Он вышел от Зины и, взяв с собой свой гнутый из фанеры, с навесным замочком, небольшой чемодан, отделанный по ребрам медными бляшками, ушел из дома.
Зина оделась, туго переплела косу и, проходя мимо кровати, сторонилась ее, неотвязно думая о бумажном свертке под подушкой. Она удивлялась, не умея вспомнить, как незаметно для нее Егор Егорыч положил этот сверток в изголовье, и потому хотела думать, что всего-навсего видела дурной сон. Надо только поднять подушку и убедиться, что там ничего нет. Но она закинула свою постель одеялом, не тронув подушку, и вышла из комнаты. Ее все время преследовал голос Егора Егорыча, неотступно помнилась его неподвижная улыбка на тонких губах и обостренные остановившиеся глаза, какими он смотрел на нее в последний раз. Теперь она уже твердо знала, что повита судьба ее неразрывной суровиной и его волею она никогда не будет одинока, и счастливое горе свое она не оплакивала.
На террасе, куда еще из-за кустов не заглянуло солнце, было прохладно. Пахло августовской росой и крепкой горечью хризантем, полыхавших осенним здоровьем. Зина вдохнула всей грудью свежего воздуха и с трезвой бодростью подумала: «Я не выбирала, не искала, и нет ни в чем моей вины. А ему спасибо, что он строг и тверд со мною, иначе мне никогда не одолеть своей робости».

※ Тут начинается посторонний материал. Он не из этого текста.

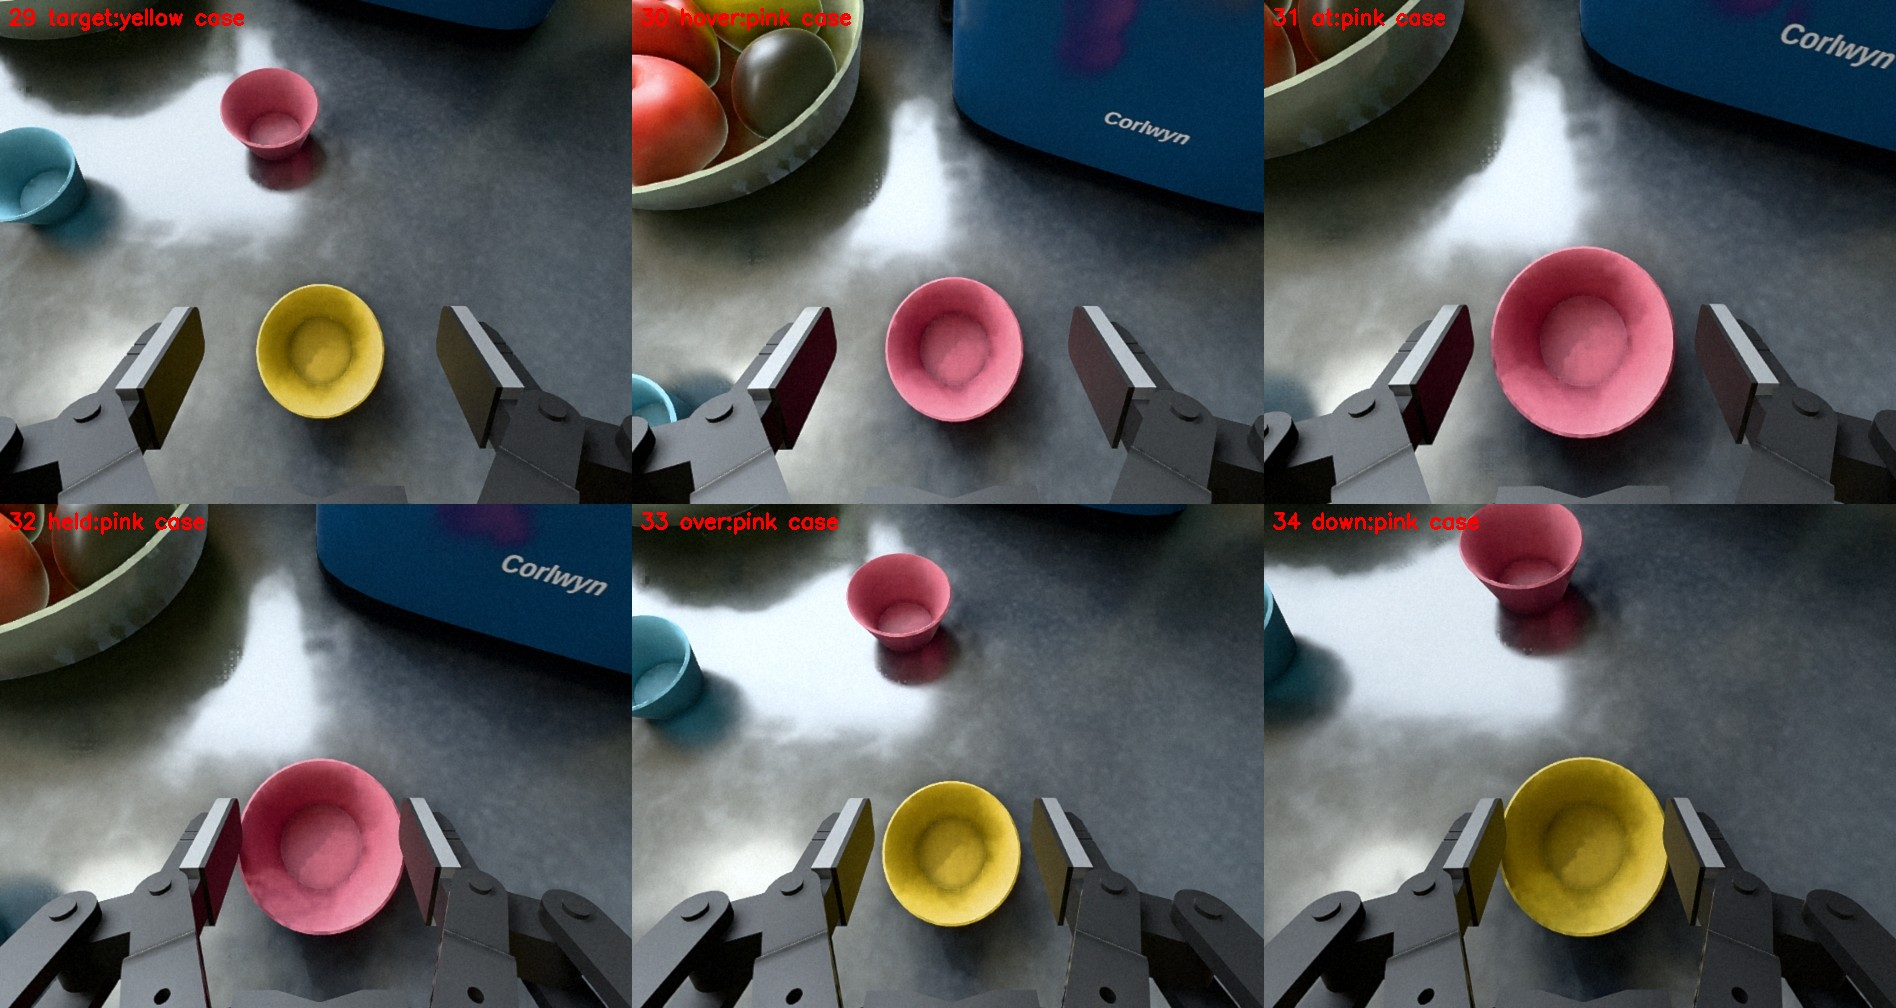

Утром столичные газеты широко и броско оповестили всю Россию: вчера на станции Новый Петергоф был зверски убит пятью выстрелами из браунинга генерал-майор Штофф, командир лейб-гвардии Преображенского полка свиты его императорского величества, верный сын престола и отечества.
Правительственные газеты весьма подробно рассказывали о карьере генерала, о его подвигах и заслугах, хотя всем было известно, что он всего лишь маленькая армейская сошка.
Только к пятидесяти годам Георгий Александрович Штофф дослужился до полковника, и плесневеть бы ему в казарменной безвестности, если бы не бурные события первых революционных выступлений пролетариата России. После расправы над рабочими Санкт-Петербурга полковник Штофф сам направился на подавление московского восстания и не только усмирил его, но и потопил в крови. Сражался он с почти безоружными рабочими по всем правилам военного искусства и снес артиллерийским огнем всю взбунтовавшуюся Пресню, где были сосредоточены основные силы восставших рабочих.
— Пленных не брать и пощады не давать! — требовал он от подчиненных.
В Санкт-Петербург Георгий Александрович вернулся не только генералом, но и героем: обласканный августейшей милостью, он не знал отбою от похвал и восторгов. Газеты и журналы печатали его фотографии, а в великосветских салонах о нем рассказывали чудеса: будто он сам ходил на приступ баррикад, рубил саблей московскую рвань, лично порол студентов и учительниц, которые подозревались в сочувствии и потворстве бунтовщикам.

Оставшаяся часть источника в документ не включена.